Hopefully, a week after my Test::Database, for CPAN Authors, some CPAN authors have started to use Test::Database. ;-)
Test::Database is fine to test database independence on your local setup, but to really leverage the power of CPAN Testers to fully test your module over all types of setups, it needs to be installed and configured on a sufficient number of tester hosts.
During my YAPC Europe 2009 talk about Test::Database, I invited several CPAN testers to attend. This is a chicken and egg type situation: this is a useful module, but CPAN authors will use it if they know it will be available on a reasinable number of testing hosts.
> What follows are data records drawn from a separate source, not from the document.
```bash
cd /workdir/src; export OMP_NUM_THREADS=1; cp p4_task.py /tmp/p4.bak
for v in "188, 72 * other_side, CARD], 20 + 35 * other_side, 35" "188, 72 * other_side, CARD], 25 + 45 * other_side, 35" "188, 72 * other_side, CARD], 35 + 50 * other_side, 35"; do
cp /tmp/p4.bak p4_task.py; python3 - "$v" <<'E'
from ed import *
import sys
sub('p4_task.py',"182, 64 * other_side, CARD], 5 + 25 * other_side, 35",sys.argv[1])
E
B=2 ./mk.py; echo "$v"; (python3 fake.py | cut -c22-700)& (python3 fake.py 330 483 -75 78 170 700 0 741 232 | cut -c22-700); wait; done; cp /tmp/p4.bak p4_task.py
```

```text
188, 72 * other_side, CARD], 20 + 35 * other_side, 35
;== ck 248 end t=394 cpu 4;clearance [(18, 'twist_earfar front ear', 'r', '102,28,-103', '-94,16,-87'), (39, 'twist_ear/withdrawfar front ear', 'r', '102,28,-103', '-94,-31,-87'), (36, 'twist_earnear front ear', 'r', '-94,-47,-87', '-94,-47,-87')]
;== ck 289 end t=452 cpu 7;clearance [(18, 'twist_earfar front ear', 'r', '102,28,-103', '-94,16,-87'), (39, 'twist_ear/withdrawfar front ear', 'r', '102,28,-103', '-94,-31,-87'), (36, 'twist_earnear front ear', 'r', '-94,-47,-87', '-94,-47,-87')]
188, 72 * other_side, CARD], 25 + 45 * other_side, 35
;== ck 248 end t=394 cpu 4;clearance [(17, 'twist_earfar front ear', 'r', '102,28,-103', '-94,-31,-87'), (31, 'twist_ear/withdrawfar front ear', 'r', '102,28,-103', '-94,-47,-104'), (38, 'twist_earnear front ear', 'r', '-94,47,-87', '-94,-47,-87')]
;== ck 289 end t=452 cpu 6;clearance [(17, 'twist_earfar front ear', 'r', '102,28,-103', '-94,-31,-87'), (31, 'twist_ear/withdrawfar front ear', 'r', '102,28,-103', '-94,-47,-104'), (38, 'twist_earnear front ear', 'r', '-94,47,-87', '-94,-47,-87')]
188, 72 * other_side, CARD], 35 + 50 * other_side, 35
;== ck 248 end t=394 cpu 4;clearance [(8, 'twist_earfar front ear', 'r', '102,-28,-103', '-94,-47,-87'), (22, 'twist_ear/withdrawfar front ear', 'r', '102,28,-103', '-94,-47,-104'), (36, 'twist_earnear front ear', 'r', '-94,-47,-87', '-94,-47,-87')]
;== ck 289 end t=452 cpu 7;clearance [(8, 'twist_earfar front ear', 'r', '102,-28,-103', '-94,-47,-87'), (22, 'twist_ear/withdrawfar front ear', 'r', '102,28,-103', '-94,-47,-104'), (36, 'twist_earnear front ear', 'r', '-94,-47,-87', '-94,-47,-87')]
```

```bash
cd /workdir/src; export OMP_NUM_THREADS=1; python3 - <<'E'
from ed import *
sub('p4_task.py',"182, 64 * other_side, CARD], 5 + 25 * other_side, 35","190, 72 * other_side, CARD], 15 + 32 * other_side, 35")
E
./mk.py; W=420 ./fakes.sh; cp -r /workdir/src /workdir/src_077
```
On the other hand, few CPAN tester will bother configuring it if noone's using it anyway.
This post is basically a replay of my YAPC::Europe talk: last week I invited CPAN authors to try out Test::Database, and this week I invite CPAN testers to install and configure Test::Database as part of the toolchain installed on their smokeboxes.
And the documentation contains a nice tutorial, so it shouldn't be too hard.
Re:So what should be the order of precedence?
BooK on 2009-10-06T14:51:18
(Sorry for the late answer...)
I agree that we have overlapping concerns, and that I have probably overlooked some use cases (I was concerned with testing over as many database engines as possible).
Regarding defaults, Test::Database will automatically fallback on any file-based database that is available.
Test::Database is about letting the system owner do all the hard work of configuring databases for us, and just providing what's available. Test::Database only provides the DSN information, but filling the database is up to the test author (or, if I understood correctly, your module). On the other hand, it garantees you'll get the same DSN information between scripts in the same test suite (the mapping algorithm is based on the cwd).
We should probably continue by email, if you're interested.